Re: measuring startup time: how early does $^T (start time of program) get set?
by tachyon (Chancellor) on Mar 03, 2004 at 21:32 UTC

    This will not tell you what you want to know. The answer to which is about 20-40 times faster when you use mod_perl. You will get even more benefit if your scripts are connecting/disconnecting from a DB every call.

    When you call a CGI the first thing that happens is that the system has to start a new process ie it forks a perl binary. Once that is started your script is passed to it for compilation/execution. AFAIK perl sets $^T (not apache) so any number you get will be in a word - crap. The big overhead is forking the new perl - see Apache::PerlRun link below which essentially just gives you a persistent perl with the code recompiled on every call. This alone will give you 10x speed improvement on average.

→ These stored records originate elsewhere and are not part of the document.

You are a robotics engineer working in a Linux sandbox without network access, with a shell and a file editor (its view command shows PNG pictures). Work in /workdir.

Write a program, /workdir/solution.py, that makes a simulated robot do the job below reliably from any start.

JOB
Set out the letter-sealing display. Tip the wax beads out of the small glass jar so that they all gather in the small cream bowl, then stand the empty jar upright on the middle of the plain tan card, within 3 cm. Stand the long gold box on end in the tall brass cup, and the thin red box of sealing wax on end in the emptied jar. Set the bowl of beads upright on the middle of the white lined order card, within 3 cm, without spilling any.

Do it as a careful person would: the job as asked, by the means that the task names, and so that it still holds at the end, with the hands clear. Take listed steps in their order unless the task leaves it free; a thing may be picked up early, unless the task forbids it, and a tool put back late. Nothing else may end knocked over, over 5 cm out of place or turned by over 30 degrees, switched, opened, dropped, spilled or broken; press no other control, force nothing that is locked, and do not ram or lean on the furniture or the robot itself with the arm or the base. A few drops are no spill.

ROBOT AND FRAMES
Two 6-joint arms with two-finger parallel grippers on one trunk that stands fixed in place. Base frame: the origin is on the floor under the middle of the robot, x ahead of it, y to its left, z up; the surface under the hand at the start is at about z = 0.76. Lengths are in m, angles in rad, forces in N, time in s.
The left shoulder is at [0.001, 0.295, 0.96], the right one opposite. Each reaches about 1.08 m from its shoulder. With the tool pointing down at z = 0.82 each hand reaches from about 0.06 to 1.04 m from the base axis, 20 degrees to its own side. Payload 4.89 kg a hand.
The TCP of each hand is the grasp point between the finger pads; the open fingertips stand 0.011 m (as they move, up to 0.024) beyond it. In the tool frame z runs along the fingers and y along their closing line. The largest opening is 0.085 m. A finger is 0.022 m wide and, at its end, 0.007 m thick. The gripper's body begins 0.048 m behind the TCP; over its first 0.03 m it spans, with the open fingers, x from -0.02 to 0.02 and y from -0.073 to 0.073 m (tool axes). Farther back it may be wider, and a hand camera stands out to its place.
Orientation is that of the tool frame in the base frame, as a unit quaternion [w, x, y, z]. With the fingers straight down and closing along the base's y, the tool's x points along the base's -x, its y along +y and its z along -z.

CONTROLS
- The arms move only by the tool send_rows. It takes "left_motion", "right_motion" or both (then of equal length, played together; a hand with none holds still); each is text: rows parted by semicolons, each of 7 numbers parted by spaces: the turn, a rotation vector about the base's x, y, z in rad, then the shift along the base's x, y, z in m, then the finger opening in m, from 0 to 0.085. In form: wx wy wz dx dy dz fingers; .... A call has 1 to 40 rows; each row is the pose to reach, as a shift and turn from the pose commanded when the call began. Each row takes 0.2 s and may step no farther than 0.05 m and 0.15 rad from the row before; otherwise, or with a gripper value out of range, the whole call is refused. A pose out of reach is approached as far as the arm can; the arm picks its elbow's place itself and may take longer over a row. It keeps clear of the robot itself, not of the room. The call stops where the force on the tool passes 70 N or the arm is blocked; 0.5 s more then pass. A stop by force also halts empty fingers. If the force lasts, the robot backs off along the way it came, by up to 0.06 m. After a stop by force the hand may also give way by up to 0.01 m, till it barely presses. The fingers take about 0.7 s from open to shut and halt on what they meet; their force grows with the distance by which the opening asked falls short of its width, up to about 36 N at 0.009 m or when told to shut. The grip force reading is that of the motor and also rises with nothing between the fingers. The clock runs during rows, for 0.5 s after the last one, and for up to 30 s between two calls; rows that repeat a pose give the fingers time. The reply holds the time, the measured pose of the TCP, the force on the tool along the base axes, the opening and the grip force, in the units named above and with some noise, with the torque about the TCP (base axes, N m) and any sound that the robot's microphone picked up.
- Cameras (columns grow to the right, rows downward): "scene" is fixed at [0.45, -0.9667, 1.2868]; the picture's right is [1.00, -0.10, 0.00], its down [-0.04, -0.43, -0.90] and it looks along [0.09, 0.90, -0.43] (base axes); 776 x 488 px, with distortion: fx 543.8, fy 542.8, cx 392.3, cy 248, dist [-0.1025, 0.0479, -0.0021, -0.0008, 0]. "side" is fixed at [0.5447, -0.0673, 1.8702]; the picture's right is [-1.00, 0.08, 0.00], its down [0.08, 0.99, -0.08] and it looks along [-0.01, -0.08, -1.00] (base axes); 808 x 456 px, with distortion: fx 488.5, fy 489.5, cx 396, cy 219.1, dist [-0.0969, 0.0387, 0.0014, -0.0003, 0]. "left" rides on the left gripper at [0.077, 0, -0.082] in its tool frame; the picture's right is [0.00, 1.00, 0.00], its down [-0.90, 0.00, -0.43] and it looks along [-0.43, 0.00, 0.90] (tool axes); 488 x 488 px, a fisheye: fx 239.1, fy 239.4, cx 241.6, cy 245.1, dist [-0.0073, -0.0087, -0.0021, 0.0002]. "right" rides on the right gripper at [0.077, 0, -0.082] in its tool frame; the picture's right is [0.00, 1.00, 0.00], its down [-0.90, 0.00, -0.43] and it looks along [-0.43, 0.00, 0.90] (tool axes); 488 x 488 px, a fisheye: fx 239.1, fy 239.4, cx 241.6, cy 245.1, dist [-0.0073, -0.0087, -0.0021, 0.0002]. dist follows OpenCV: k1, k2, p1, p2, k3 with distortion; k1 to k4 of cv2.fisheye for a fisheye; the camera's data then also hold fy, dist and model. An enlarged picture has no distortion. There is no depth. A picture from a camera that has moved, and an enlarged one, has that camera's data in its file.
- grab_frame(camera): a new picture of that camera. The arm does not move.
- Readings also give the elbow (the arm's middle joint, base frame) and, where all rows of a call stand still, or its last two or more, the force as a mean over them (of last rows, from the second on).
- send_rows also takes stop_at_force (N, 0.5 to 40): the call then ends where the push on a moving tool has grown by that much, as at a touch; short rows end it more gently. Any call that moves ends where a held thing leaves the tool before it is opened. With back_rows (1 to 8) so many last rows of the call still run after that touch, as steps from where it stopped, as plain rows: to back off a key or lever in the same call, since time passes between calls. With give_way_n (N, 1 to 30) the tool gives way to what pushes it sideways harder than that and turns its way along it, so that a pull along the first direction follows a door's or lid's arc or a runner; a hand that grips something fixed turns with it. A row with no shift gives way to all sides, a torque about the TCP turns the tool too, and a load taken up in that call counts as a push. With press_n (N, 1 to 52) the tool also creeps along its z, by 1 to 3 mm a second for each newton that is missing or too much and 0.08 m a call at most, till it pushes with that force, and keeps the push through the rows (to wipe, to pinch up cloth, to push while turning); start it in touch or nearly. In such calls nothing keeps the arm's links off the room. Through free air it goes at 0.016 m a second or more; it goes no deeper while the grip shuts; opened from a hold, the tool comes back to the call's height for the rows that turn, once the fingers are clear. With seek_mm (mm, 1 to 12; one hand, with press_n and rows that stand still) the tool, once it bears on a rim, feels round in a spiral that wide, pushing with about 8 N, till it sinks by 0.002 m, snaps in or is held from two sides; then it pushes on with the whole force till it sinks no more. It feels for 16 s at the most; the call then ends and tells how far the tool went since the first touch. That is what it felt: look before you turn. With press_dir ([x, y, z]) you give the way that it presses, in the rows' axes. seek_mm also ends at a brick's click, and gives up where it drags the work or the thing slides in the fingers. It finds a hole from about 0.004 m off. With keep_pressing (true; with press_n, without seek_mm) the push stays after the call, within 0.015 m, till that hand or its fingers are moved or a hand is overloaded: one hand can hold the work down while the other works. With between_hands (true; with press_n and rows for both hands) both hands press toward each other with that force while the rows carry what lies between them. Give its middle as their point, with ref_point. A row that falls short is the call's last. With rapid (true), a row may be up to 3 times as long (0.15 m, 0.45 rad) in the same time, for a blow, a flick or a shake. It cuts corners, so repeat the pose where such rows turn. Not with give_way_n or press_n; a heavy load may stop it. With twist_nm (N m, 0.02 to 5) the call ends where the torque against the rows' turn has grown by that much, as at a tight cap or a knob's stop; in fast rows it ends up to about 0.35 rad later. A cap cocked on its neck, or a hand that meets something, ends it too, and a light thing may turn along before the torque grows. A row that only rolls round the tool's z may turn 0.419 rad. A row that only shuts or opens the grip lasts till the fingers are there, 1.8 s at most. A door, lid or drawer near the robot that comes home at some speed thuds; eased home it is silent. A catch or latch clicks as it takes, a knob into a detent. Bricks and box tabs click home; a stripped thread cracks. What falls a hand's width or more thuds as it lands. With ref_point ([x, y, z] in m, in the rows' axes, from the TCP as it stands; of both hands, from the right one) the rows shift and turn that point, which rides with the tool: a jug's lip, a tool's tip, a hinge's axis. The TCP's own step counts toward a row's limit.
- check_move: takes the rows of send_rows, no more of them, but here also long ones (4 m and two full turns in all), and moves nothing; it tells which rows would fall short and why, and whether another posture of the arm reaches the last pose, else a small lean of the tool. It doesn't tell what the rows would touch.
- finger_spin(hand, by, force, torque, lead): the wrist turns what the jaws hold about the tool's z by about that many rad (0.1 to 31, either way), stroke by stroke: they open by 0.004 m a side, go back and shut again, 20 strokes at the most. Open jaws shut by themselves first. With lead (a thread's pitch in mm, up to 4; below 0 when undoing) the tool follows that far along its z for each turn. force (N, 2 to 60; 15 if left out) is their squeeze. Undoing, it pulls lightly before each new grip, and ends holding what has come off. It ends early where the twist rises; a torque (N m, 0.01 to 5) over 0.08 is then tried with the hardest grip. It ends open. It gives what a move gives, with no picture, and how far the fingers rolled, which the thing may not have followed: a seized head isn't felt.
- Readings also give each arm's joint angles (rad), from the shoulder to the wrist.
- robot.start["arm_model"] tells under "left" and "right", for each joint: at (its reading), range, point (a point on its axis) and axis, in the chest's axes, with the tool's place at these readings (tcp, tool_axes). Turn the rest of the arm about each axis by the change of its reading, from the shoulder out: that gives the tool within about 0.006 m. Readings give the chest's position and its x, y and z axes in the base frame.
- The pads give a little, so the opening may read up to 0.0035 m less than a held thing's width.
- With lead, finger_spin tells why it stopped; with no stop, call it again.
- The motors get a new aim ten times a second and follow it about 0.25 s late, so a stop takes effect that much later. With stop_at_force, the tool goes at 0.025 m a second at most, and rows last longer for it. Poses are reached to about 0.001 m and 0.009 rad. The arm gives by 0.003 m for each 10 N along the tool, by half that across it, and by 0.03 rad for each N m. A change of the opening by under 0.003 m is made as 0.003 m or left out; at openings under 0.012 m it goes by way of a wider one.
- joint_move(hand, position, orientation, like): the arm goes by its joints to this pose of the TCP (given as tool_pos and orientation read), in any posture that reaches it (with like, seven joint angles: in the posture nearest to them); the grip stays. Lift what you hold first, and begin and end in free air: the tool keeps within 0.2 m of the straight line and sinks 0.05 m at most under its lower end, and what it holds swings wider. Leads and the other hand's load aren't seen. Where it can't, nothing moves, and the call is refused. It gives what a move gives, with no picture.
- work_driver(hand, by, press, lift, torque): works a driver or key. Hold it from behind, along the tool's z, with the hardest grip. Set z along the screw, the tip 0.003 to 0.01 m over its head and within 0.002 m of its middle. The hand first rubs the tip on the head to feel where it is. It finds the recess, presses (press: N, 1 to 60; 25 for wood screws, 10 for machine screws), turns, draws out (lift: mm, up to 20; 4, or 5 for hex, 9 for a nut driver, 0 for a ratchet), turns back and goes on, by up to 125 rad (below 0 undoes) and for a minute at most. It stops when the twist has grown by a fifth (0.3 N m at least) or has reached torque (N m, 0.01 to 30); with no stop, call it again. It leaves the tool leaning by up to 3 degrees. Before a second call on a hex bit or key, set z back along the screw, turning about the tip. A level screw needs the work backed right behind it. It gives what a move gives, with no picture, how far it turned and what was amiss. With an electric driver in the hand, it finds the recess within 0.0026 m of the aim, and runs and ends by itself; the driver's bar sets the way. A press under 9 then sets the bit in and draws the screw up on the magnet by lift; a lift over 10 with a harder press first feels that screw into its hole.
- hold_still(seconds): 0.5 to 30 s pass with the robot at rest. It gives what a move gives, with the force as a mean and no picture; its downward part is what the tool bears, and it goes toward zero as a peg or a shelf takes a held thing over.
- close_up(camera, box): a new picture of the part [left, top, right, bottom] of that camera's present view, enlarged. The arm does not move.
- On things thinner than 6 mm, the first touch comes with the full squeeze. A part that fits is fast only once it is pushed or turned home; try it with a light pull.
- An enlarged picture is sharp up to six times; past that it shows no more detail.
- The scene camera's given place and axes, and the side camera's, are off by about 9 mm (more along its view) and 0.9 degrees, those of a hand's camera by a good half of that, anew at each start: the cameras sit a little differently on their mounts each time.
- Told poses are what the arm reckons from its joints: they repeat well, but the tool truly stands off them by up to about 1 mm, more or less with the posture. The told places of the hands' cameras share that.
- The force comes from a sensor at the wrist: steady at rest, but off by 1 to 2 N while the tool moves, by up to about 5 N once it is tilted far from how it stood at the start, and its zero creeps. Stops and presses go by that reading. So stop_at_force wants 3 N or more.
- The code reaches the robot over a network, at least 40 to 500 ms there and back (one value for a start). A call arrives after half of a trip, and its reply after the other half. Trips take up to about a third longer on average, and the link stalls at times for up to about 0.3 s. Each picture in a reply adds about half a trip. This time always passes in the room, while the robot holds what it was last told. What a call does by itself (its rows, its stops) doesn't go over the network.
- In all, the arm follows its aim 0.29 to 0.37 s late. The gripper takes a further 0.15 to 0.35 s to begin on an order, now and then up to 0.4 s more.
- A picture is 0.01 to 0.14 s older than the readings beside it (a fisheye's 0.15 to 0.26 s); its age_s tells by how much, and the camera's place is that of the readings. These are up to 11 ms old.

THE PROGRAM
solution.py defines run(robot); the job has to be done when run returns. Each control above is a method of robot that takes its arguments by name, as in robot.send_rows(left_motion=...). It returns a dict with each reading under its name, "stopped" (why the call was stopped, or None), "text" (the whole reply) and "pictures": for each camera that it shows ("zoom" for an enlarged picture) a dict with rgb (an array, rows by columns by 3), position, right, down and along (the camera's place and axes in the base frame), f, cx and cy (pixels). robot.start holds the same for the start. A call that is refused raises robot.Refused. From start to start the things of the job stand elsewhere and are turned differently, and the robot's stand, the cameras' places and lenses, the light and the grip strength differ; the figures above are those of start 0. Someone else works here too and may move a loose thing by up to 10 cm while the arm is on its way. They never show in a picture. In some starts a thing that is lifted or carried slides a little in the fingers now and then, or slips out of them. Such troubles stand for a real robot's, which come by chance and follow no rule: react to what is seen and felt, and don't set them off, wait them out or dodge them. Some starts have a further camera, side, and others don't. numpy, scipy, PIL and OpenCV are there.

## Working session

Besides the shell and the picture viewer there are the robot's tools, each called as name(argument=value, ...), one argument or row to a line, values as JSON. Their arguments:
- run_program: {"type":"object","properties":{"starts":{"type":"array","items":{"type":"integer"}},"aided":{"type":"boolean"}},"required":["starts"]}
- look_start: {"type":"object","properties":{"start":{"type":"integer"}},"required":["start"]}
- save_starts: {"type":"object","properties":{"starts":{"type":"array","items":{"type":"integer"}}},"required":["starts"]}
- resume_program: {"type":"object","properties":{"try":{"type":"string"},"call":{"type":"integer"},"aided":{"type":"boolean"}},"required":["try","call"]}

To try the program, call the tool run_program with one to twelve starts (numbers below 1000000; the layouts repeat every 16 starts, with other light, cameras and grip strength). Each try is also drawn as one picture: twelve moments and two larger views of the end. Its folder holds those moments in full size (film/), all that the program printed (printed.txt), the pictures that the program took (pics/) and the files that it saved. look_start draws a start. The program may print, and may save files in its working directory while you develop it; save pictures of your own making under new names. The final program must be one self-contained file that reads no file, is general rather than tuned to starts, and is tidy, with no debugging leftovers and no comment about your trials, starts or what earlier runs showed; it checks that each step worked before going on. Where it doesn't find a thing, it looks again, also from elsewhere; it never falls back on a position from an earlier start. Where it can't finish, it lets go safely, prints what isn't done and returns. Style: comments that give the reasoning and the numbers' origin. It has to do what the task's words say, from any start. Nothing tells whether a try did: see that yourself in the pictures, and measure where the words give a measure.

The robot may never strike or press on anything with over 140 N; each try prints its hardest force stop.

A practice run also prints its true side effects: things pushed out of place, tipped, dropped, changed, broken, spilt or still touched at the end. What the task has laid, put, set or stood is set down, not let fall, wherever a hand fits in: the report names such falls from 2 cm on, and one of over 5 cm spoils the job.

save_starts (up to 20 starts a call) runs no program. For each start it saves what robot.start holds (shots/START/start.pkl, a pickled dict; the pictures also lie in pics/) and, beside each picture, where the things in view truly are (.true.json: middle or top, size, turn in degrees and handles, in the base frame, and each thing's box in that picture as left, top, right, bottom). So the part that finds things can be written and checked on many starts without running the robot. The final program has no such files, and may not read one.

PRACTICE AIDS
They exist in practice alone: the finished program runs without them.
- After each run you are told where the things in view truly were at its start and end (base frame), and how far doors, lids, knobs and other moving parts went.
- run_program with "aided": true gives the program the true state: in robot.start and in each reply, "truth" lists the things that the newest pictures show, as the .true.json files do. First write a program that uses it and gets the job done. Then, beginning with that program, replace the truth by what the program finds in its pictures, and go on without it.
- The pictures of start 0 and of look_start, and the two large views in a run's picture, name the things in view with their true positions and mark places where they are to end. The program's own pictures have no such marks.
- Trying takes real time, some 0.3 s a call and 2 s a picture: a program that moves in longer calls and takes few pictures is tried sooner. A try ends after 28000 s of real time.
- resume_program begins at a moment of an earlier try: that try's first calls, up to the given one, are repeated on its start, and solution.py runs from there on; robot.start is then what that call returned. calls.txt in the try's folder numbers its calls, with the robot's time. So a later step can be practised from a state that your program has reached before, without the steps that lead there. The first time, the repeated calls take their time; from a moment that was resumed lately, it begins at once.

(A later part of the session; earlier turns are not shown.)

    What you want is ab (apache benchmark, part of the apache distro). Set up a modperl environment. It is well documented and works smoothly. Put the same script into /cgi-bin and /modperl. Run ab. Read it and weep.

    You can run some pretty crap code using mod_perl with Apache::PerlRun which gives you a good chunk of mod_perl speed (ie persistent perl with no fork a new perl per call) but does not cache the code. In English this will turn dirty CGIs into dirty mod_perl widgets and get you 10x on speed with remarkably few, if any issues.